Il ministro Fornero intanto si è concesso un ritorno nelle sue terre. Qui, durante una pausa del suo viaggio nel cuneese per l’asta del Barolo, si è augurata, con una battuta (riferita a una storia raccontata dal trasformista Arturo Brachetti), che la propria esperienza da ministro «non finisca con una fucilata». Fornero ha poi annunciato che trascorrerà  il suo Primo maggio da ministro prima a Roma (al monumento dei Caduti sul lavoro all’Eur e al Quirinale), e nel pomeriggio a Torino, alla cerimonia in Prefettura per la consegna delle onorificenze ai lavoratori.
Intanto i sindacati preparano la manifestazione del Primo maggio, che vedrà  al centro il tema della riforma. Il segretario della Uil, Luigi Angeletti, ieri si è detto d’accordo con le considerazioni di Fornero circa l’articolo 18 — cioè che «non è stato smantellato» — ma ha aggiunto che i sindacati non hanno fatto la riforma del lavoro «per ridurre un po’ qualche garanzia: l’abbiamo fatta per ridurre la precarietà  e avere un mercato del lavoro più dinamico che aiuti chi cerca un lavoro». Poi è tornato su uno dei suoi cavalli di battaglia: «L’unico modo per produrre occupazione in Italia è ridurre le tasse sulle buste paga». Non ha rinunciato alle critiche nemmeno ieri il leader della Cgil, Susanna Camusso, che è tornata a sottolineare come i tagli del governo «colpiscono anche il mondo del lavoro».
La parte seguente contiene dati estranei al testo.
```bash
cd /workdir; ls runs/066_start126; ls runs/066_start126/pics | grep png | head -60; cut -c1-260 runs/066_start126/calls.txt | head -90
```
Su tutto aleggia il grande attivismo del Pdl sulla riforma. Ieri il segretario Angelino Alfano ha ribadito la volontà  di sostenere le ragioni delle imprese affinché «non vengano appesantite le procedure che riguardano le assunzioni, per non rischiare di rallentare l’occupazione». Si tratta di capire fino a che punto le manovre del Pdl sulla riforma siano rivolte a modificarla e quanto invece si tratti di semplici polemiche elettoralistiche. Anche la Lega ieri è intervenuta sul delicato capitolo del lavoro che non c’è. «Come presidente della Regione Piemonte, sono molto preoccupato — ha affermato Roberto Cota —: le aziende chiudono perché la pressione fiscale ha raggiunto livelli insostenibili». Cota ha concluso dicendo che chiederà  nei prossimi giorni un incontro al presidente del Consiglio «perché vorrei discutere di alcune cose concrete che, a mio avviso, si dovrebbero fare subito».